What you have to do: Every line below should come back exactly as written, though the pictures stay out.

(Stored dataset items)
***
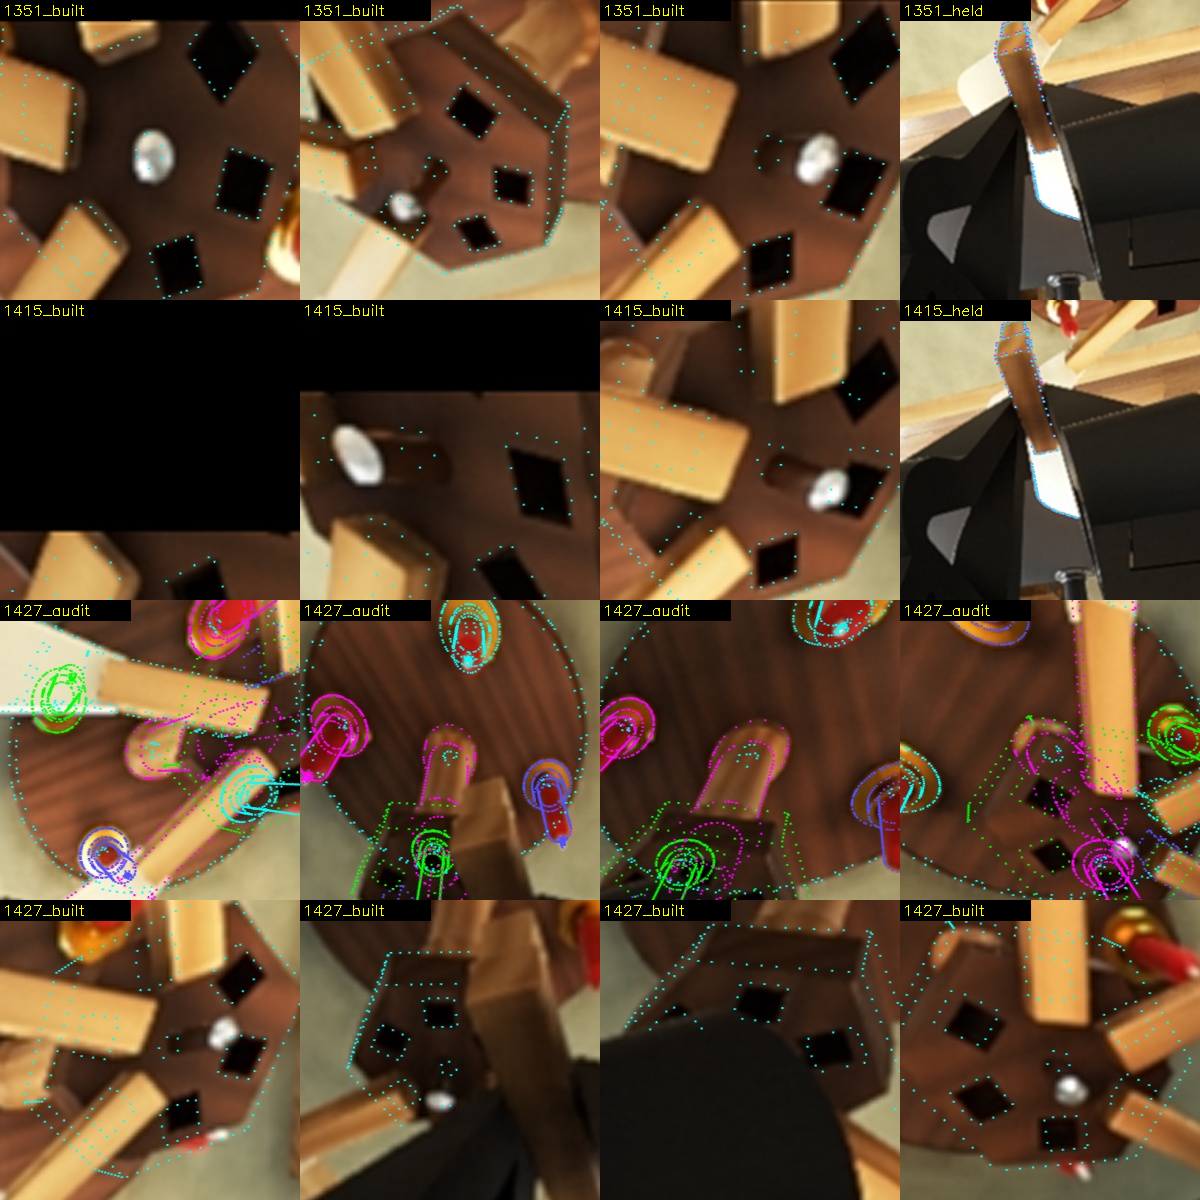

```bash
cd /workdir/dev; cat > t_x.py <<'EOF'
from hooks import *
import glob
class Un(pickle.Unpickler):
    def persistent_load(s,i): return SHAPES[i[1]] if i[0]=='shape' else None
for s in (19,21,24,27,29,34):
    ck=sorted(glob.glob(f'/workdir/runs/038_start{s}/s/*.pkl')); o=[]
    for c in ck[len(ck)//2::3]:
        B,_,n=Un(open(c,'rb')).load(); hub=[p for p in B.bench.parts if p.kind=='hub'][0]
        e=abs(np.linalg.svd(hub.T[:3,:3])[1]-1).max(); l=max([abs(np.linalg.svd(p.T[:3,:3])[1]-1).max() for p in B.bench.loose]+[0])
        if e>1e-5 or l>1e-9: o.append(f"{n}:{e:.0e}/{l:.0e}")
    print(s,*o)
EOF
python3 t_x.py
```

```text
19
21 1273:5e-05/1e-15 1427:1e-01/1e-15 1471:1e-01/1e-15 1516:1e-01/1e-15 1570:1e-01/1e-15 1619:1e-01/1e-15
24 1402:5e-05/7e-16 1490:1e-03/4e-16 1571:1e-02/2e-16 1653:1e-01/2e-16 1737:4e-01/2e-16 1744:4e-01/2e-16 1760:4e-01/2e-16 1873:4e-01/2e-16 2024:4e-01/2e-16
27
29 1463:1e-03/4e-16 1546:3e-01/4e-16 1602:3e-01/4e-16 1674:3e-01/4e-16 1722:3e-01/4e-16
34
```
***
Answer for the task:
```bash
cd /workdir/dev; cat > t_x.py <<'EOF'
from hooks import *
import glob
class Un(pickle.Unpickler):
    def persistent_load(s,i): return SHAPES[i[1]] if i[0]=='shape' else None
for s in (19,21,24,27,29,34):
    ck=sorted(glob.glob(f'/workdir/runs/038_start{s}/s/*.pkl')); o=[]
    for c in ck[len(ck)//2::3]:
        B,_,n=Un(open(c,'rb')).load(); hub=[p for p in B.bench.parts if p.kind=='hub'][0]
        e=abs(np.linalg.svd(hub.T[:3,:3])[1]-1).max(); l=max([abs(np.linalg.svd(p.T[:3,:3])[1]-1).max() for p in B.bench.loose]+[0])
        if e>1e-5 or l>1e-9: o.append(f"{n}:{e:.0e}/{l:.0e}")
    print(s,*o)
EOF
python3 t_x.py
```

```text
19
21 1273:5e-05/1e-15 1427:1e-01/1e-15 1471:1e-01/1e-15 1516:1e-01/1e-15 1570:1e-01/1e-15 1619:1e-01/1e-15
24 1402:5e-05/7e-16 1490:1e-03/4e-16 1571:1e-02/2e-16 1653:1e-01/2e-16 1737:4e-01/2e-16 1744:4e-01/2e-16 1760:4e-01/2e-16 1873:4e-01/2e-16 2024:4e-01/2e-16
27
29 1463:1e-03/4e-16 1546:3e-01/4e-16 1602:3e-01/4e-16 1674:3e-01/4e-16 1722:3e-01/4e-16
34
```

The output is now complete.